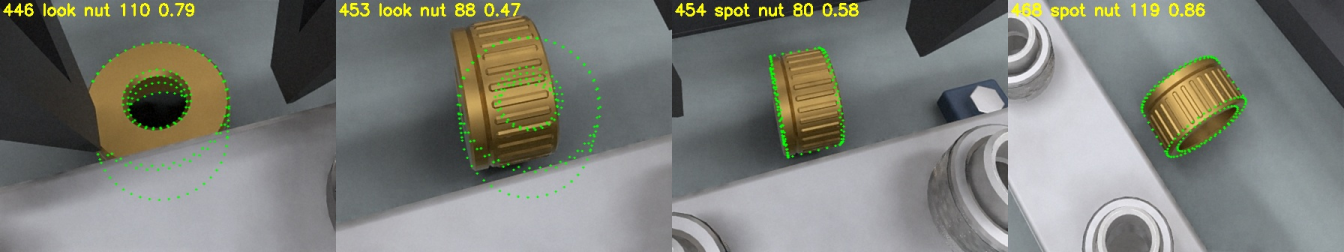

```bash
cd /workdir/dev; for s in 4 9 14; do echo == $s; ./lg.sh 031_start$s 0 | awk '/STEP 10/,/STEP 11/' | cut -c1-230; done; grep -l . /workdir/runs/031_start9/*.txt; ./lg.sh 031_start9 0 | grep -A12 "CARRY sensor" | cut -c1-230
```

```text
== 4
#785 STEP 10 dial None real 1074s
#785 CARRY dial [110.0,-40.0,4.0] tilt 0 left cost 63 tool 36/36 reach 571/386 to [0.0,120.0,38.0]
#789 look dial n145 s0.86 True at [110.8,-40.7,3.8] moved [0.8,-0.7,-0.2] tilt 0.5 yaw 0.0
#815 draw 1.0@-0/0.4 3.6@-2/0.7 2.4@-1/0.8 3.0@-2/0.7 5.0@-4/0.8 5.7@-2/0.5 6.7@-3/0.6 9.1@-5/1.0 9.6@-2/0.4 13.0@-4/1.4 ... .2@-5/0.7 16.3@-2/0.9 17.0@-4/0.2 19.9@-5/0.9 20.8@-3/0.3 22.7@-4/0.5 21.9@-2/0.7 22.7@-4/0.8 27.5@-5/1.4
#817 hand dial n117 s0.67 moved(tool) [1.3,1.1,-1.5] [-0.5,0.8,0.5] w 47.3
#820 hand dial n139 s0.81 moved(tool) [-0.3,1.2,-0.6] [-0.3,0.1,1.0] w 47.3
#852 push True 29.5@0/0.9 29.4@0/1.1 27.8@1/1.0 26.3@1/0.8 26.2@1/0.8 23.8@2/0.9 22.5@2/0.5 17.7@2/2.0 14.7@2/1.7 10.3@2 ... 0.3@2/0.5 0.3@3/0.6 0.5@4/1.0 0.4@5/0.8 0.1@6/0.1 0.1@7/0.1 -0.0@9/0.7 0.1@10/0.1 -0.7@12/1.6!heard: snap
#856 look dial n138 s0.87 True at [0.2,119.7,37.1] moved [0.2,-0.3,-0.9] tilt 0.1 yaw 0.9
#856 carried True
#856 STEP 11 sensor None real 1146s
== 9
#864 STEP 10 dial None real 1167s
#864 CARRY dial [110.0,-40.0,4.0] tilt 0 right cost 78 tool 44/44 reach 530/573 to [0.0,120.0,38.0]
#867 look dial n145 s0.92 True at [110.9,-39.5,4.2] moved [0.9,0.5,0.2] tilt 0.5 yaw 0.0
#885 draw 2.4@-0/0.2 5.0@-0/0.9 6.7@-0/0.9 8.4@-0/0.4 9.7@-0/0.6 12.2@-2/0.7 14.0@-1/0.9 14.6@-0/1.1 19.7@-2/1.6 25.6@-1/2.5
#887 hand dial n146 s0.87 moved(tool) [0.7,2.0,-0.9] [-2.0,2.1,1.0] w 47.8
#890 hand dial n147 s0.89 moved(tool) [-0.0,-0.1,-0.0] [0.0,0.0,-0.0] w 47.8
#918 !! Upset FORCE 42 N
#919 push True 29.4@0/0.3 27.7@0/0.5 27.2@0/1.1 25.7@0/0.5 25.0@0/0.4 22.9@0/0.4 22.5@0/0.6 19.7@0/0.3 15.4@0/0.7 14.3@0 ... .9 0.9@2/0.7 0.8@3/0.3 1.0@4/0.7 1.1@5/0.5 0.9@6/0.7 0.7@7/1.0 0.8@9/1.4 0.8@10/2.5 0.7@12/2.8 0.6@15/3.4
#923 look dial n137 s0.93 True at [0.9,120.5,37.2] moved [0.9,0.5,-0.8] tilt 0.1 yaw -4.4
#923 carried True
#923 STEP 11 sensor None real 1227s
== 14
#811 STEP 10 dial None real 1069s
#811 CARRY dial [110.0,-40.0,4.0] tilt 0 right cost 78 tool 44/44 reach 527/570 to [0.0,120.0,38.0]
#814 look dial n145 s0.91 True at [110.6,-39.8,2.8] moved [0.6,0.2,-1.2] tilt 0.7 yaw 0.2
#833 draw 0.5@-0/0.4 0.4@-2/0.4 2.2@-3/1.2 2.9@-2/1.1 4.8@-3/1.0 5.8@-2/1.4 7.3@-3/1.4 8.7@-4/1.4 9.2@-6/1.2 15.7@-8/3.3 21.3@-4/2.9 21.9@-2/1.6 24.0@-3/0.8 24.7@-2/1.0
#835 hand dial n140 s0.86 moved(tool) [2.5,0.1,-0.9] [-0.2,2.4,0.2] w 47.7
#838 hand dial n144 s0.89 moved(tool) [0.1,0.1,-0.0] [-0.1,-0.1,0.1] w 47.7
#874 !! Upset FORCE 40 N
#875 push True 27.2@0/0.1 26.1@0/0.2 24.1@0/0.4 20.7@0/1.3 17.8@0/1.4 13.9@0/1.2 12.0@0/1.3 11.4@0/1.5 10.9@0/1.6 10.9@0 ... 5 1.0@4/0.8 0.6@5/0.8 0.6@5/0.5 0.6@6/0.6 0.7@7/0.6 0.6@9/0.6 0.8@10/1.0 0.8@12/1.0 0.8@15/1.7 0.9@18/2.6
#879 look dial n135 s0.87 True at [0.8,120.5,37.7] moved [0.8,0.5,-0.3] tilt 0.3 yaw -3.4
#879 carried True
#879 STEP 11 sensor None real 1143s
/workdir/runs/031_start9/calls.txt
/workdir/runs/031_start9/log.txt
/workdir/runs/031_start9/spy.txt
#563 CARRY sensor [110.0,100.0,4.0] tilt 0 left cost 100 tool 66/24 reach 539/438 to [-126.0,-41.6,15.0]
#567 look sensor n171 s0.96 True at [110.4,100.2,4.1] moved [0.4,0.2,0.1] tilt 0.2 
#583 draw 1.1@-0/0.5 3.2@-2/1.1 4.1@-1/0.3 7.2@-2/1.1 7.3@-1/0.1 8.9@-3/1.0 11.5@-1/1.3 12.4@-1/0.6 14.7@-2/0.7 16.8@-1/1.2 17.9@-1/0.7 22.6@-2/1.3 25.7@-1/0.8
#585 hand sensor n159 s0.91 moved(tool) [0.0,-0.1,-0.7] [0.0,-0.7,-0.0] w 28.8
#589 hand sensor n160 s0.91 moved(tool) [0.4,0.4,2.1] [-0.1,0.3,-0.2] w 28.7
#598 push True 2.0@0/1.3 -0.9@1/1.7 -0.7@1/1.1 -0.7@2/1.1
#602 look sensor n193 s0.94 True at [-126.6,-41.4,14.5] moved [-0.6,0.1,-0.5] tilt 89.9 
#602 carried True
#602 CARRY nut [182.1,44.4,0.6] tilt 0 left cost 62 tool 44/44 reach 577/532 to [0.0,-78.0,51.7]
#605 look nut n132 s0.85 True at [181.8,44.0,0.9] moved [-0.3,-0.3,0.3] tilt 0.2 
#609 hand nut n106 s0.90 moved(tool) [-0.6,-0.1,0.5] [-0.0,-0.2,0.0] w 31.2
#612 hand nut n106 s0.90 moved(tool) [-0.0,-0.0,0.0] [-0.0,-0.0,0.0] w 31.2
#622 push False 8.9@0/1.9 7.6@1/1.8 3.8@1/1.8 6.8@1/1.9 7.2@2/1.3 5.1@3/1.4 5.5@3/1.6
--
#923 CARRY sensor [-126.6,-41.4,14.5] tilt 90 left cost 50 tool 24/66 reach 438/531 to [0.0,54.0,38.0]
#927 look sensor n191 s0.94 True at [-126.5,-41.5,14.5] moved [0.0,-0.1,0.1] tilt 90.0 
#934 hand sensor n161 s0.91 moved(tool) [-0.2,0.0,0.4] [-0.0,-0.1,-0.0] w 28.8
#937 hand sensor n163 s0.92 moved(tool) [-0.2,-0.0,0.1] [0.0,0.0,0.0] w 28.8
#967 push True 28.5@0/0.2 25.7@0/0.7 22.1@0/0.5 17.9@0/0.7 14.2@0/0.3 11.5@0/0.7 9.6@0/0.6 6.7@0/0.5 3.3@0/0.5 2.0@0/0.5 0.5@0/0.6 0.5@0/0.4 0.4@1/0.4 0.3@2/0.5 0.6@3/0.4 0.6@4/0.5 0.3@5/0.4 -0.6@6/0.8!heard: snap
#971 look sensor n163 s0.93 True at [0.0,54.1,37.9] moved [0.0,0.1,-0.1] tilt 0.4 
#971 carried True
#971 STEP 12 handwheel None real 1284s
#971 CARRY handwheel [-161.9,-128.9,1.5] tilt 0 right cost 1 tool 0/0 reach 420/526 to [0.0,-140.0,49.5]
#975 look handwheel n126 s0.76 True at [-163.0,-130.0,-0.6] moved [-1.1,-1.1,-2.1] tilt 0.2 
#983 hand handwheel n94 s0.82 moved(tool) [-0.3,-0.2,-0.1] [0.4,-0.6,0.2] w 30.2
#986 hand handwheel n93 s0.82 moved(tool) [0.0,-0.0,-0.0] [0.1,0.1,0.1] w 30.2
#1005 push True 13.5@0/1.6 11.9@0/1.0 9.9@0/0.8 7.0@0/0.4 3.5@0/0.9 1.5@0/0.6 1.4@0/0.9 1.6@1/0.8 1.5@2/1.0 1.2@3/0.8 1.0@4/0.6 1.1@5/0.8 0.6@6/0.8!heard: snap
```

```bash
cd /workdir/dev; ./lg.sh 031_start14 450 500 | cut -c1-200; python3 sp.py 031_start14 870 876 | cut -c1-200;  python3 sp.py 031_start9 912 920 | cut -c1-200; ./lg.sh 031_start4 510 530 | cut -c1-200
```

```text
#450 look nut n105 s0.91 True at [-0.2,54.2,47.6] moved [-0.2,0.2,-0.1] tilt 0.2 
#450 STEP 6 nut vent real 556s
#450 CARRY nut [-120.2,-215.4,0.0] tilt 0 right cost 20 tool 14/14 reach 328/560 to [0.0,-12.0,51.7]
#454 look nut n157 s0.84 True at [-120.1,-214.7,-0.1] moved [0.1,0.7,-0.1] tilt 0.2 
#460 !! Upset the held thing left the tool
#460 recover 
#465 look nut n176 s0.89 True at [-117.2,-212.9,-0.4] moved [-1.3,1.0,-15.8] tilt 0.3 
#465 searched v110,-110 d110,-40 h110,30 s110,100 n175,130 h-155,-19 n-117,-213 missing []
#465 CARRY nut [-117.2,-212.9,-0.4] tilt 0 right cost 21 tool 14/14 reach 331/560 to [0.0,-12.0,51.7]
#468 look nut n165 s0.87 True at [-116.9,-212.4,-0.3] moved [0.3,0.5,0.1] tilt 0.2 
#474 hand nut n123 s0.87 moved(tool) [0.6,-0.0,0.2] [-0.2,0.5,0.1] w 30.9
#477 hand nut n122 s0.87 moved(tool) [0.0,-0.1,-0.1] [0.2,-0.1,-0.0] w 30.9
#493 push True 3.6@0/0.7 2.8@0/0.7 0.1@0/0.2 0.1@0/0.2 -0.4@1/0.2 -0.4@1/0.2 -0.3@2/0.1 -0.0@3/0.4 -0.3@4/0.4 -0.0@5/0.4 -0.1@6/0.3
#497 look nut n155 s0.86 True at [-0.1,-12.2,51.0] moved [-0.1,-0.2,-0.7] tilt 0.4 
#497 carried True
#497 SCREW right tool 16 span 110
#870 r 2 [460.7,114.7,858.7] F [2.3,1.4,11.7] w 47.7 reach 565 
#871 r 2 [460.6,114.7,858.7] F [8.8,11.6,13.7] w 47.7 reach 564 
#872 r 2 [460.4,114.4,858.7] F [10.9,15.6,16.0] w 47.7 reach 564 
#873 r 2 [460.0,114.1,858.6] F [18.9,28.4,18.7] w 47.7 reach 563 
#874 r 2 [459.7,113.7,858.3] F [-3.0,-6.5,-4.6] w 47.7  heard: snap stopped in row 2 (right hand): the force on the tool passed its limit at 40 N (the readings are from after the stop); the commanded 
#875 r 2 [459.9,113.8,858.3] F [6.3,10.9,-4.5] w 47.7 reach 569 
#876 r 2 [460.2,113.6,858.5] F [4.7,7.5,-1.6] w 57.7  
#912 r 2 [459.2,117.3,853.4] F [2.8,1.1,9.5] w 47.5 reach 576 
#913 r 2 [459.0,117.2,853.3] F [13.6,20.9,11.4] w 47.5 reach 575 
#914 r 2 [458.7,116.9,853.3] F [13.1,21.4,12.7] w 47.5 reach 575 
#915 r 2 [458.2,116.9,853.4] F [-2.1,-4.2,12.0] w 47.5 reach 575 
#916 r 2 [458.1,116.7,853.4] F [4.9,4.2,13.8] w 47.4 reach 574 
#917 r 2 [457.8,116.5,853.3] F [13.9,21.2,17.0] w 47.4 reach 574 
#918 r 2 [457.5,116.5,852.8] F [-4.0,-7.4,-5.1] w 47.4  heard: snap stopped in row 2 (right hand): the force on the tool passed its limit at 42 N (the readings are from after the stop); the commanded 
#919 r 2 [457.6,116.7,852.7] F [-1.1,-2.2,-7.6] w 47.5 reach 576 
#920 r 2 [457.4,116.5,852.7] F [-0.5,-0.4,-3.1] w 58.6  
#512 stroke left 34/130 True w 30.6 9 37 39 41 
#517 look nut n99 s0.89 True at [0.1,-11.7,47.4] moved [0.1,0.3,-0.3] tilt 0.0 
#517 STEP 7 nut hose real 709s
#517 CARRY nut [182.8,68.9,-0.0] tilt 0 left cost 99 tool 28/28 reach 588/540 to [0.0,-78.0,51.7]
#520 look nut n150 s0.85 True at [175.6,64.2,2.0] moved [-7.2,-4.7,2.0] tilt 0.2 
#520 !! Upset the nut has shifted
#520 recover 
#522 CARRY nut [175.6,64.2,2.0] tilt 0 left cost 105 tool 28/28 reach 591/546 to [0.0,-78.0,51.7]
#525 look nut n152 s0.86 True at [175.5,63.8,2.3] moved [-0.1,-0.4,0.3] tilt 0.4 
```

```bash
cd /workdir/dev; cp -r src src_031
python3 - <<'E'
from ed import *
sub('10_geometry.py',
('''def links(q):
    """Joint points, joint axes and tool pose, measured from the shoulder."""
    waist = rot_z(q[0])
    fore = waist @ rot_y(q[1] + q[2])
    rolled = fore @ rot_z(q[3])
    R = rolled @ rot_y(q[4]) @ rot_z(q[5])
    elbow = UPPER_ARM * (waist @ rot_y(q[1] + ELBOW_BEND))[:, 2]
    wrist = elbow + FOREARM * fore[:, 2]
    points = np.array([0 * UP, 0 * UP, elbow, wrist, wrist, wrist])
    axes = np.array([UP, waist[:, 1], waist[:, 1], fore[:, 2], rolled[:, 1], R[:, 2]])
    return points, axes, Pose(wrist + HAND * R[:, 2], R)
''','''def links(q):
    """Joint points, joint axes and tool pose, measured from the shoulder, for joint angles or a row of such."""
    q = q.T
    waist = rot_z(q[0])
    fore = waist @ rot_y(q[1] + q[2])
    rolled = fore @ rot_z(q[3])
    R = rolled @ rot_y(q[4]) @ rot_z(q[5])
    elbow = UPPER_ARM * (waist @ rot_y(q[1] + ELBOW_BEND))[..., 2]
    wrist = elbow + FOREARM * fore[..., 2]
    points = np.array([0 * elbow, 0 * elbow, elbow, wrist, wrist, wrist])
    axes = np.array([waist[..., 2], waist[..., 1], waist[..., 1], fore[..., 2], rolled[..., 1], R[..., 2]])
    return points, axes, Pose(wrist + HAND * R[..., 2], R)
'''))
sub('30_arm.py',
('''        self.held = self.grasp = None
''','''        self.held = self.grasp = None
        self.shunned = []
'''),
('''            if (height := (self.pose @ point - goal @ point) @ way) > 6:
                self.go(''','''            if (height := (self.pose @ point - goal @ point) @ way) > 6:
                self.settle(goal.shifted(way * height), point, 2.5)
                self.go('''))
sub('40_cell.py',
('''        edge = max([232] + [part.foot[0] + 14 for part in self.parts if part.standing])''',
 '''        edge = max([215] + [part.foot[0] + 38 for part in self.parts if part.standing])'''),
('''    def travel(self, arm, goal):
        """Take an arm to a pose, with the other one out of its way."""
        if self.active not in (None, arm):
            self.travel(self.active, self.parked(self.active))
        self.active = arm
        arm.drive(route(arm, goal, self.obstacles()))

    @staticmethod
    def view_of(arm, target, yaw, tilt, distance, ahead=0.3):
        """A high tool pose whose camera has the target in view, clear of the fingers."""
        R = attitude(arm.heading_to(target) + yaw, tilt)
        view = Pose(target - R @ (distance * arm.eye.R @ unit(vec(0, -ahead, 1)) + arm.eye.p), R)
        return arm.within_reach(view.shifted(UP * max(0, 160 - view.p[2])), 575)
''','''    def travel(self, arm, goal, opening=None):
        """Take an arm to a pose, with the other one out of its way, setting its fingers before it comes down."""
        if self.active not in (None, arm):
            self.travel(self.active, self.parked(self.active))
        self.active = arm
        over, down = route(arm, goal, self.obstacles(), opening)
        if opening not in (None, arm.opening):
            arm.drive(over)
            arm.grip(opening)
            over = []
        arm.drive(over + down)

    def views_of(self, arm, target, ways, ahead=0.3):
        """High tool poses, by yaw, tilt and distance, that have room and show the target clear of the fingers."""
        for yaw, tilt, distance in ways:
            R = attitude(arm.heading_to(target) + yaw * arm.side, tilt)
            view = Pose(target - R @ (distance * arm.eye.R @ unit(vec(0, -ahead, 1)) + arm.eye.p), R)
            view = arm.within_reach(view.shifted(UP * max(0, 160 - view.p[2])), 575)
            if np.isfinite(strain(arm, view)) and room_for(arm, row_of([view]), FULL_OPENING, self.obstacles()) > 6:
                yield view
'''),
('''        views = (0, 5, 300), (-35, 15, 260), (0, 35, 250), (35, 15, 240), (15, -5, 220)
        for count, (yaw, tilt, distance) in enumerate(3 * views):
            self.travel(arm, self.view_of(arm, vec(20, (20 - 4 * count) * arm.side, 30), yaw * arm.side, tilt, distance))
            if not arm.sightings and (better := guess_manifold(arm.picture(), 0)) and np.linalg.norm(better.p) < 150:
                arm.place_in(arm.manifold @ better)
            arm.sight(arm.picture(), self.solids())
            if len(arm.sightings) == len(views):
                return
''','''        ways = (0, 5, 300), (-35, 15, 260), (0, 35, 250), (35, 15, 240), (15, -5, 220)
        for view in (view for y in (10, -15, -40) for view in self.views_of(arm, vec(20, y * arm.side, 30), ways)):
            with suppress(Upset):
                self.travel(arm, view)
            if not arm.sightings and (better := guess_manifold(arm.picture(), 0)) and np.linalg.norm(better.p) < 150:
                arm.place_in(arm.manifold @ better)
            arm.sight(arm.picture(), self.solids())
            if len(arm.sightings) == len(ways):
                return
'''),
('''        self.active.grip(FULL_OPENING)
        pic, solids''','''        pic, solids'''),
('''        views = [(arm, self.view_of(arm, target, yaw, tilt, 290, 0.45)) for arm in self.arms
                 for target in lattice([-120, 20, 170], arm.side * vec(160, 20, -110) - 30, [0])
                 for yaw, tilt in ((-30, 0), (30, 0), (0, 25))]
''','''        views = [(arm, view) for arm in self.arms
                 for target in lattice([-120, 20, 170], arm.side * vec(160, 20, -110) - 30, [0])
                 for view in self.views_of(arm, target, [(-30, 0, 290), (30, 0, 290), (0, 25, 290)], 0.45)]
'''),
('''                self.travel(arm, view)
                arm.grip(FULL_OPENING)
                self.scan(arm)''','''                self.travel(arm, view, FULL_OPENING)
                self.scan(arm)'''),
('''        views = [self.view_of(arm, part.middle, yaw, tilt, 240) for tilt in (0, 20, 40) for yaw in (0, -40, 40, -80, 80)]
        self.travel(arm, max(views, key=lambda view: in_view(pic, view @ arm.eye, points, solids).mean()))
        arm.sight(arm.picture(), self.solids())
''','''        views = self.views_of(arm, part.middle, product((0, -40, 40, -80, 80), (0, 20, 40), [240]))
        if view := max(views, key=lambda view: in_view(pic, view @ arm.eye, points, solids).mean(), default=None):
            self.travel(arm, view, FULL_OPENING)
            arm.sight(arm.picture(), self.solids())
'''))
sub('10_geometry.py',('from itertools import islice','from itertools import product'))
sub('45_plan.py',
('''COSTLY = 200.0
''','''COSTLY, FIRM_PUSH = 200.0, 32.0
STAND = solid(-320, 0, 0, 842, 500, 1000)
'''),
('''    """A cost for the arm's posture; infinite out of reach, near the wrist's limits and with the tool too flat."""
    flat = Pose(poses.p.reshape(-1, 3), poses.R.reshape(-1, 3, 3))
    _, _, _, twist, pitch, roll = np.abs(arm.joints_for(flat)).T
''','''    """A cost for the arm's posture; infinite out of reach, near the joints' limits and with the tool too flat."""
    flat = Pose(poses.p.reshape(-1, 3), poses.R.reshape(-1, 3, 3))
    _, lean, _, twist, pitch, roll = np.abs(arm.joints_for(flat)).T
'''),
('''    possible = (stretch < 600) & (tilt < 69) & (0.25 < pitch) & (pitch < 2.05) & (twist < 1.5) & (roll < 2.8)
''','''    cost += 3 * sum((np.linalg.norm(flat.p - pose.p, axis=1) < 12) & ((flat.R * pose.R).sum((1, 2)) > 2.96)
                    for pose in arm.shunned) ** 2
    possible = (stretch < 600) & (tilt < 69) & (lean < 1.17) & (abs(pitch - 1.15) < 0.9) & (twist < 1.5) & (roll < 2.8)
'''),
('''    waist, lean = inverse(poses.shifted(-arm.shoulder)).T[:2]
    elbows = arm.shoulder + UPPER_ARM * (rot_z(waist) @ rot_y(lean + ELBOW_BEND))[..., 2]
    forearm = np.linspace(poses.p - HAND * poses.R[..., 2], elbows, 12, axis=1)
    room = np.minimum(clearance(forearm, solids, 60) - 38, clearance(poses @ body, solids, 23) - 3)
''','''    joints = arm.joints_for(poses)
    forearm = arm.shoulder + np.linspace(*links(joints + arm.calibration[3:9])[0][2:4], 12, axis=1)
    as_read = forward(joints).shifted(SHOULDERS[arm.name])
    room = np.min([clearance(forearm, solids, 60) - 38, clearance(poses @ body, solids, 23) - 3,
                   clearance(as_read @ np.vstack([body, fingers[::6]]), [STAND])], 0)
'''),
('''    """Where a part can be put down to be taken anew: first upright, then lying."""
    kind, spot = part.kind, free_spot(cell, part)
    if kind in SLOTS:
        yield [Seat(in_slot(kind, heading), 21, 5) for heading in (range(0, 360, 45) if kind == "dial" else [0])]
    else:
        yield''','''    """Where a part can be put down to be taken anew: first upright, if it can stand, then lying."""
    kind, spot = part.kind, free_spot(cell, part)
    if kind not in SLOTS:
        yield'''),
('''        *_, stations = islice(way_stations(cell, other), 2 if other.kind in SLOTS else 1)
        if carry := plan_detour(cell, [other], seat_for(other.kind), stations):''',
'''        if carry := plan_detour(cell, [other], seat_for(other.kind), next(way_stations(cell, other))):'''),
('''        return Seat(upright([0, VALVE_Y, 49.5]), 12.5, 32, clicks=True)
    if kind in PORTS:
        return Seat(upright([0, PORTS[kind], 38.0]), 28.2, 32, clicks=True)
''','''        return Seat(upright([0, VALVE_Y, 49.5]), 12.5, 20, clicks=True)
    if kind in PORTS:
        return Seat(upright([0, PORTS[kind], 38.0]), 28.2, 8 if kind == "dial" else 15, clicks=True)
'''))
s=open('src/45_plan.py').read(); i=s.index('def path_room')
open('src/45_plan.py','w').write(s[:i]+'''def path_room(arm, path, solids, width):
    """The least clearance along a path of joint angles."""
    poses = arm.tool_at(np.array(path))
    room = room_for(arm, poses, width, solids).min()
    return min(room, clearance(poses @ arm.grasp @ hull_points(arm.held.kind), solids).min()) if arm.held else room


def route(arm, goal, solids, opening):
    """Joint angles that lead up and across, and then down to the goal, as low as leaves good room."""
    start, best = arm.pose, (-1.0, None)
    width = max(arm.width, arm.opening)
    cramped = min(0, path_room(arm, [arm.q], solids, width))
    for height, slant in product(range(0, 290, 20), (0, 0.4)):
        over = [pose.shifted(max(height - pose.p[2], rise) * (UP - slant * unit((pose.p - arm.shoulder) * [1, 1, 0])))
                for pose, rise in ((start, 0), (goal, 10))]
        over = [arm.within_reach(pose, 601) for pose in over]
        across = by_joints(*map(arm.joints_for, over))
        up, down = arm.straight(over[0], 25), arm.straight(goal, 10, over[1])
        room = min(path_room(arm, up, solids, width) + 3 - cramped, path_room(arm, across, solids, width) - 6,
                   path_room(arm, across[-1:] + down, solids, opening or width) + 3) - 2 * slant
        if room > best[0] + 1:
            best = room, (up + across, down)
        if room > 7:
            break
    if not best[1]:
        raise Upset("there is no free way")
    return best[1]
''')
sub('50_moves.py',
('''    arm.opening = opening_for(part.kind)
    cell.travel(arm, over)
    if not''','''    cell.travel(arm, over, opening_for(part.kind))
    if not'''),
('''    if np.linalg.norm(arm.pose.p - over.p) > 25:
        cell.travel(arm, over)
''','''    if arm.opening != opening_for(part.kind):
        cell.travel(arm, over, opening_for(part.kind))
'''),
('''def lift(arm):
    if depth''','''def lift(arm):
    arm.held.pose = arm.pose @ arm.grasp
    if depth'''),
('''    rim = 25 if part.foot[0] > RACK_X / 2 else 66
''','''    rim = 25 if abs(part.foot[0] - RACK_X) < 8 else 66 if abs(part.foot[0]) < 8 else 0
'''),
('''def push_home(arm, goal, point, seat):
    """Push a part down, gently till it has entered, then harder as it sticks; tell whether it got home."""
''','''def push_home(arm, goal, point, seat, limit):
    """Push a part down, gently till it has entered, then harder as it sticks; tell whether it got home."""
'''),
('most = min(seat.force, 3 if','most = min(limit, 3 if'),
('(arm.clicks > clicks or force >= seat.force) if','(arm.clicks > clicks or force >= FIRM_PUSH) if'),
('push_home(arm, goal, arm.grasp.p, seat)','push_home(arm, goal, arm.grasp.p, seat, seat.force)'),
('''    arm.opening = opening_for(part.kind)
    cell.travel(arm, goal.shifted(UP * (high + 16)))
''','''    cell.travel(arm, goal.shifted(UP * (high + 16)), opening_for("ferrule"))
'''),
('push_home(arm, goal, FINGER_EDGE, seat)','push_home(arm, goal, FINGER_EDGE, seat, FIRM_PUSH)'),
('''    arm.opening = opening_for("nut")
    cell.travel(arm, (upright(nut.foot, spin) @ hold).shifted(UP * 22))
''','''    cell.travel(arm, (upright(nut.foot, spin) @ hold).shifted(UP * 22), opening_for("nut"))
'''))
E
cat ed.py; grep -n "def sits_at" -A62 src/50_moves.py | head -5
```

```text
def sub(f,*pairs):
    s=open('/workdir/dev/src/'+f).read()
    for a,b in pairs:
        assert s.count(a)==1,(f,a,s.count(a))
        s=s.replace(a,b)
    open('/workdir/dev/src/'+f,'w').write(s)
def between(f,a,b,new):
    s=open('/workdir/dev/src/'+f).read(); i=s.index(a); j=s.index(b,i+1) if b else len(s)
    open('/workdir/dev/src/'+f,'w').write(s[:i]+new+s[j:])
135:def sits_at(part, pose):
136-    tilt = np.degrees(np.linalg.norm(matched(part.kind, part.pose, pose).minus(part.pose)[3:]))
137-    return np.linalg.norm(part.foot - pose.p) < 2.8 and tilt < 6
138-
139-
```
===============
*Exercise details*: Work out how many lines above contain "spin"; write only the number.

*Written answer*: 2